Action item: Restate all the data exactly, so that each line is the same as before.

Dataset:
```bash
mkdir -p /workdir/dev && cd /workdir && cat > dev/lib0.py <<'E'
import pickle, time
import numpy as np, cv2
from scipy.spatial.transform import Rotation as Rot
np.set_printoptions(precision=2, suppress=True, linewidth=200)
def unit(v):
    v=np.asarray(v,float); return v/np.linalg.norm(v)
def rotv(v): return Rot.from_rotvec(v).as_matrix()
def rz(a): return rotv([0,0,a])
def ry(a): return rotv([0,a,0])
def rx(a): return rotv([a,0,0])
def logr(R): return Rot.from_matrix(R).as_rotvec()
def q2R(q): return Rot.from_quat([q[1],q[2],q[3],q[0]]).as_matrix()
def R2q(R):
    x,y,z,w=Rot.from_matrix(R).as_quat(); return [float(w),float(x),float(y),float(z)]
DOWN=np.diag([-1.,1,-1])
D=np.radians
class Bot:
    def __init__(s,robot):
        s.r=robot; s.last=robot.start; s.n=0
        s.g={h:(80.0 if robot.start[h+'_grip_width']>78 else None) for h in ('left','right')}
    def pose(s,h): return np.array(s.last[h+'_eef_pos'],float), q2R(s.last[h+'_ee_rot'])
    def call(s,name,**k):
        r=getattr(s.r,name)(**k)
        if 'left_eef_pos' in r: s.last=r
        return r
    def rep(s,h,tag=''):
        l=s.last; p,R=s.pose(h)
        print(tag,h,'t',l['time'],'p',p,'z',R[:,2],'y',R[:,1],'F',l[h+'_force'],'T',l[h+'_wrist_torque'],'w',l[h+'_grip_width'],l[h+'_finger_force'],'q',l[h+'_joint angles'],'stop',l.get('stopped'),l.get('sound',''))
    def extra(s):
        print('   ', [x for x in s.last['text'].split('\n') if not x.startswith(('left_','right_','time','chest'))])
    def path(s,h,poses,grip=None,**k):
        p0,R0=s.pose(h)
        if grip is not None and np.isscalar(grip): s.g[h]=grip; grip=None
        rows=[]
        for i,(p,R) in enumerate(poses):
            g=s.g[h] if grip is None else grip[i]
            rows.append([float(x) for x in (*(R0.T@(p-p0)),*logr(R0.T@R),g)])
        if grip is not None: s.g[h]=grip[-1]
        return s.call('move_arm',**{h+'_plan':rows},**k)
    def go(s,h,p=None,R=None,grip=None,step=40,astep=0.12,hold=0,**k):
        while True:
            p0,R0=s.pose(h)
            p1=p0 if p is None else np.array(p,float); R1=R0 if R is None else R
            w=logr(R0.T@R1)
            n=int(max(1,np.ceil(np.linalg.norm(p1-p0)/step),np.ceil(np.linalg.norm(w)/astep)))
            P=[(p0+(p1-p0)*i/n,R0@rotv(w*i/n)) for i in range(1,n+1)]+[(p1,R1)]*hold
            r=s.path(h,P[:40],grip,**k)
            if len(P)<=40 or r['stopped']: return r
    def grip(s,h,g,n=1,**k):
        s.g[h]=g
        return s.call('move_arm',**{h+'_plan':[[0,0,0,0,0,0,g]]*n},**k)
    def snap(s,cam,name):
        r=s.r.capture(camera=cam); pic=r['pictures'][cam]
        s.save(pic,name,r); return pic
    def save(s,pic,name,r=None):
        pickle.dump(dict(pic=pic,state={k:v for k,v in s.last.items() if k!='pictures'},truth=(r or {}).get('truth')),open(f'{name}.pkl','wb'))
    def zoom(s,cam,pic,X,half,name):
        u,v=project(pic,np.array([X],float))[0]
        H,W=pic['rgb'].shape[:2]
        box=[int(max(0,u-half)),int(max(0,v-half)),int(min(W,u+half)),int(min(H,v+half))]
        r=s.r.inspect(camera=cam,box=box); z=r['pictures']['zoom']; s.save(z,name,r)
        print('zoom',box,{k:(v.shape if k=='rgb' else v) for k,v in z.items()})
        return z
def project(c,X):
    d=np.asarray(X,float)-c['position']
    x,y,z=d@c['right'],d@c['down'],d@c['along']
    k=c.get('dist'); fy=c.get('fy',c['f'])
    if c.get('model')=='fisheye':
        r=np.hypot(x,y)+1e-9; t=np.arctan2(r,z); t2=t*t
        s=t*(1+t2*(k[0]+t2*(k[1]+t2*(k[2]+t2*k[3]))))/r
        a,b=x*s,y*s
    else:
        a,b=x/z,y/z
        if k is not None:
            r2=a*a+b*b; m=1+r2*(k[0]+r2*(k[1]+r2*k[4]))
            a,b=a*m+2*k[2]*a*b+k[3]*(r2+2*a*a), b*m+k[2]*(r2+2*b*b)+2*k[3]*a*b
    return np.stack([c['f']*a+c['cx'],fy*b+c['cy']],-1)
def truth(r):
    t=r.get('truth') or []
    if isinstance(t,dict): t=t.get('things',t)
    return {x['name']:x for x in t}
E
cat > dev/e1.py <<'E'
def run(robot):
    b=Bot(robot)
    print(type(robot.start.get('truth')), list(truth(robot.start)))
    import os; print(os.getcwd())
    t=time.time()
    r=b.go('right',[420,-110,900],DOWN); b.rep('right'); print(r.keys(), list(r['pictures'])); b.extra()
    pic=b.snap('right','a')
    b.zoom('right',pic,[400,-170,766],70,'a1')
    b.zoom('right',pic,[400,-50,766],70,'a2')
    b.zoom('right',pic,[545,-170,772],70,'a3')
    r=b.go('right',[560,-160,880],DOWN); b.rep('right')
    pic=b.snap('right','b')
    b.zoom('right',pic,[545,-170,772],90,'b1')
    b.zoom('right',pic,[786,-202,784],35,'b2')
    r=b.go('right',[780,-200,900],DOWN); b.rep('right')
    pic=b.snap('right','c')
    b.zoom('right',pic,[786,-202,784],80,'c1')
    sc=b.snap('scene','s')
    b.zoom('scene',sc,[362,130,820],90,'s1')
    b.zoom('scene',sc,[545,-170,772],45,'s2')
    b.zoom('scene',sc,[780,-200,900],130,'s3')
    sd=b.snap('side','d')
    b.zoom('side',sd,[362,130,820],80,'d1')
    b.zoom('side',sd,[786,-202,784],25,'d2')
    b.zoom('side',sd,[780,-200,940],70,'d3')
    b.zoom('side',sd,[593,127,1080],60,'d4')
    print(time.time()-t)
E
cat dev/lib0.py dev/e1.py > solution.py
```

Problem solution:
```bash
mkdir -p /workdir/dev && cd /workdir && cat > dev/lib0.py <<'E'
import pickle, time
import numpy as np, cv2
from scipy.spatial.transform import Rotation as Rot
np.set_printoptions(precision=2, suppress=True, linewidth=200)
def unit(v):
    v=np.asarray(v,float); return v/np.linalg.norm(v)
def rotv(v): return Rot.from_rotvec(v).as_matrix()
def rz(a): return rotv([0,0,a])
def ry(a): return rotv([0,a,0])
def rx(a): return rotv([a,0,0])
def logr(R): return Rot.from_matrix(R).as_rotvec()
def q2R(q): return Rot.from_quat([q[1],q[2],q[3],q[0]]).as_matrix()
def R2q(R):
    x,y,z,w=Rot.from_matrix(R).as_quat(); return [float(w),float(x),float(y),float(z)]
DOWN=np.diag([-1.,1,-1])
D=np.radians
class Bot:
    def __init__(s,robot):
        s.r=robot; s.last=robot.start; s.n=0
        s.g={h:(80.0 if robot.start[h+'_grip_width']>78 else None) for h in ('left','right')}
    def pose(s,h): return np.array(s.last[h+'_eef_pos'],float), q2R(s.last[h+'_ee_rot'])
    def call(s,name,**k):
        r=getattr(s.r,name)(**k)
        if 'left_eef_pos' in r: s.last=r
        return r
    def rep(s,h,tag=''):
        l=s.last; p,R=s.pose(h)
        print(tag,h,'t',l['time'],'p',p,'z',R[:,2],'y',R[:,1],'F',l[h+'_force'],'T',l[h+'_wrist_torque'],'w',l[h+'_grip_width'],l[h+'_finger_force'],'q',l[h+'_joint angles'],'stop',l.get('stopped'),l.get('sound',''))
    def extra(s):
        print('   ', [x for x in s.last['text'].split('\n') if not x.startswith(('left_','right_','time','chest'))])
    def path(s,h,poses,grip=None,**k):
        p0,R0=s.pose(h)
        if grip is not None and np.isscalar(grip): s.g[h]=grip; grip=None
        rows=[]
        for i,(p,R) in enumerate(poses):
            g=s.g[h] if grip is None else grip[i]
            rows.append([float(x) for x in (*(R0.T@(p-p0)),*logr(R0.T@R),g)])
        if grip is not None: s.g[h]=grip[-1]
        return s.call('move_arm',**{h+'_plan':rows},**k)
    def go(s,h,p=None,R=None,grip=None,step=40,astep=0.12,hold=0,**k):
        while True:
            p0,R0=s.pose(h)
            p1=p0 if p is None else np.array(p,float); R1=R0 if R is None else R
            w=logr(R0.T@R1)
            n=int(max(1,np.ceil(np.linalg.norm(p1-p0)/step),np.ceil(np.linalg.norm(w)/astep)))
            P=[(p0+(p1-p0)*i/n,R0@rotv(w*i/n)) for i in range(1,n+1)]+[(p1,R1)]*hold
            r=s.path(h,P[:40],grip,**k)
            if len(P)<=40 or r['stopped']: return r
    def grip(s,h,g,n=1,**k):
        s.g[h]=g
        return s.call('move_arm',**{h+'_plan':[[0,0,0,0,0,0,g]]*n},**k)
    def snap(s,cam,name):
        r=s.r.capture(camera=cam); pic=r['pictures'][cam]
        s.save(pic,name,r); return pic
    def save(s,pic,name,r=None):
        pickle.dump(dict(pic=pic,state={k:v for k,v in s.last.items() if k!='pictures'},truth=(r or {}).get('truth')),open(f'{name}.pkl','wb'))
    def zoom(s,cam,pic,X,half,name):
        u,v=project(pic,np.array([X],float))[0]
        H,W=pic['rgb'].shape[:2]
        box=[int(max(0,u-half)),int(max(0,v-half)),int(min(W,u+half)),int(min(H,v+half))]
        r=s.r.inspect(camera=cam,box=box); z=r['pictures']['zoom']; s.save(z,name,r)
        print('zoom',box,{k:(v.shape if k=='rgb' else v) for k,v in z.items()})
        return z
def project(c,X):
    d=np.asarray(X,float)-c['position']
    x,y,z=d@c['right'],d@c['down'],d@c['along']
    k=c.get('dist'); fy=c.get('fy',c['f'])
    if c.get('model')=='fisheye':
        r=np.hypot(x,y)+1e-9; t=np.arctan2(r,z); t2=t*t
        s=t*(1+t2*(k[0]+t2*(k[1]+t2*(k[2]+t2*k[3]))))/r
        a,b=x*s,y*s
    else:
        a,b=x/z,y/z
        if k is not None:
            r2=a*a+b*b; m=1+r2*(k[0]+r2*(k[1]+r2*k[4]))
            a,b=a*m+2*k[2]*a*b+k[3]*(r2+2*a*a), b*m+k[2]*(r2+2*b*b)+2*k[3]*a*b
    return np.stack([c['f']*a+c['cx'],fy*b+c['cy']],-1)
def truth(r):
    t=r.get('truth') or []
    if isinstance(t,dict): t=t.get('things',t)
    return {x['name']:x for x in t}
E
cat > dev/e1.py <<'E'
def run(robot):
    b=Bot(robot)
    print(type(robot.start.get('truth')), list(truth(robot.start)))
    import os; print(os.getcwd())
    t=time.time()
    r=b.go('right',[420,-110,900],DOWN); b.rep('right'); print(r.keys(), list(r['pictures'])); b.extra()
    pic=b.snap('right','a')
    b.zoom('right',pic,[400,-170,766],70,'a1')
    b.zoom('right',pic,[400,-50,766],70,'a2')
    b.zoom('right',pic,[545,-170,772],70,'a3')
    r=b.go('right',[560,-160,880],DOWN); b.rep('right')
    pic=b.snap('right','b')
    b.zoom('right',pic,[545,-170,772],90,'b1')
    b.zoom('right',pic,[786,-202,784],35,'b2')
    r=b.go('right',[780,-200,900],DOWN); b.rep('right')
    pic=b.snap('right','c')
    b.zoom('right',pic,[786,-202,784],80,'c1')
    sc=b.snap('scene','s')
    b.zoom('scene',sc,[362,130,820],90,'s1')
    b.zoom('scene',sc,[545,-170,772],45,'s2')
    b.zoom('scene',sc,[780,-200,900],130,'s3')
    sd=b.snap('side','d')
    b.zoom('side',sd,[362,130,820],80,'d1')
    b.zoom('side',sd,[786,-202,784],25,'d2')
    b.zoom('side',sd,[780,-200,940],70,'d3')
    b.zoom('side',sd,[593,127,1080],60,'d4')
    print(time.time()-t)
E
cat dev/lib0.py dev/e1.py > solution.py
```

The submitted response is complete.